Le mémorial de la douleur

Une breve description du mémorial de la douleur

Le mémorial de la douleur est dédié aux victimes de la terreur communiste : c’est l’endroit où l’on a liquidé les élites du pays, et l’on garde vivante la mémoire du totalitarisme, en tant que forme de protestation. Le bâtiment a été construit comme une caserne pendant la Monarchie austro-hongroise et devint plus tard une ville frontalière à côté de l’USSR. Dans les années 1950 il a commencé à accueillir des prisonniers importants, les grandes figures de l’élite politique et culturelle roumaine entre les deux guerres, dont beaucoup sont morts emprisonnés.

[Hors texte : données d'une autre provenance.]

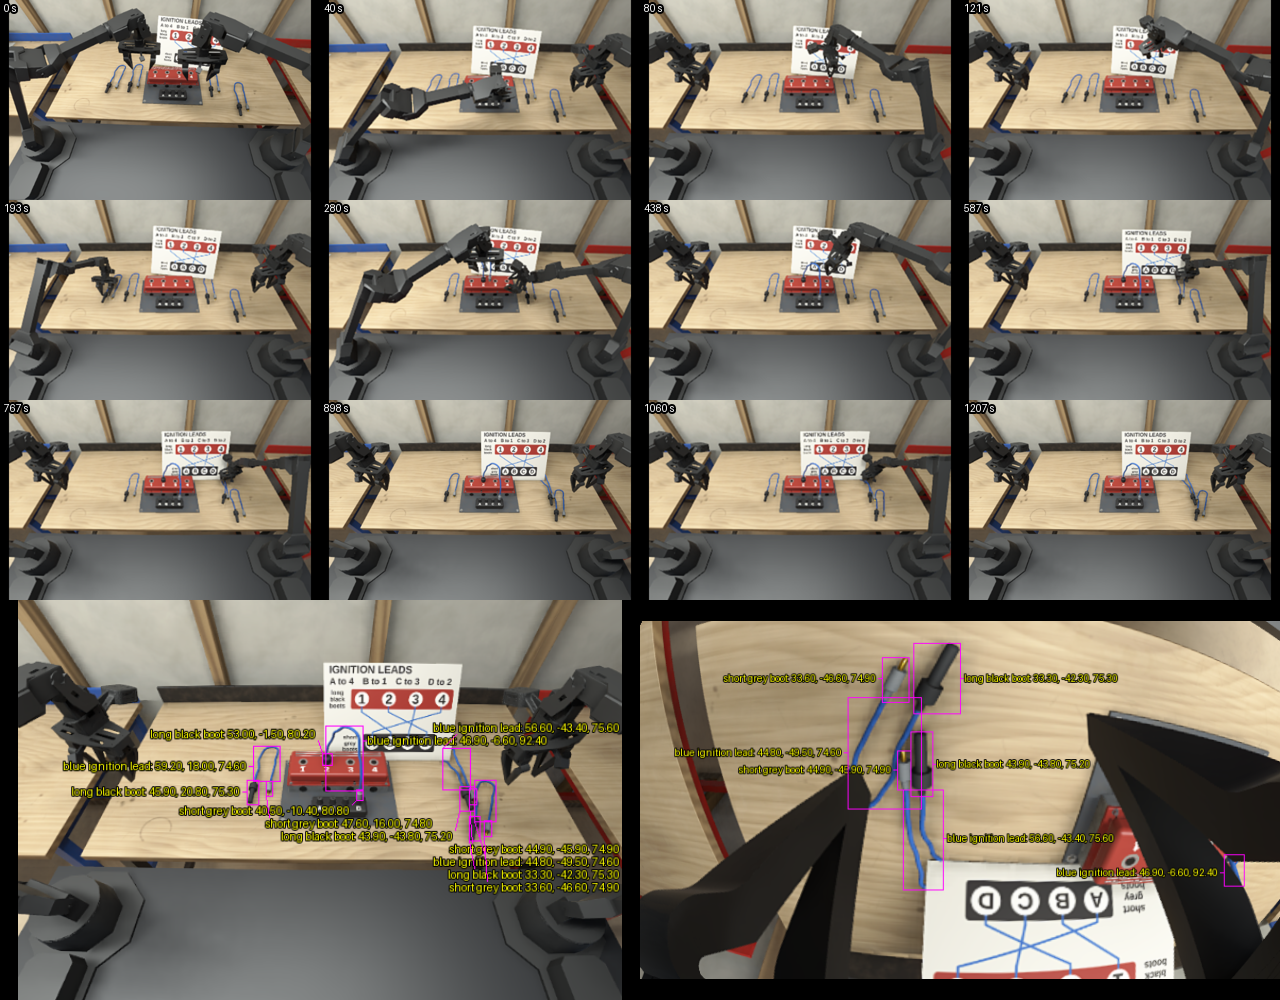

Les études actuelles estiment à deux millions le nombre de Roumains qui ont été victimes du régime communiste, sous différentes formes : déportés, internés dans des asiles psychiatriques à caractère politique, tués dans des camps et des prisons, prisonniers de guerre, etc. Le Mémorial des Victimes du Communisme et de la Résistance a été aménagé dans l’enceinte de l’ancienne prison de Sighet, qui a fonctionné entre 1945 et 1955 comme centre de détention et d’extermination des opposants du communisme et de l’élite intellectuelle roumaine.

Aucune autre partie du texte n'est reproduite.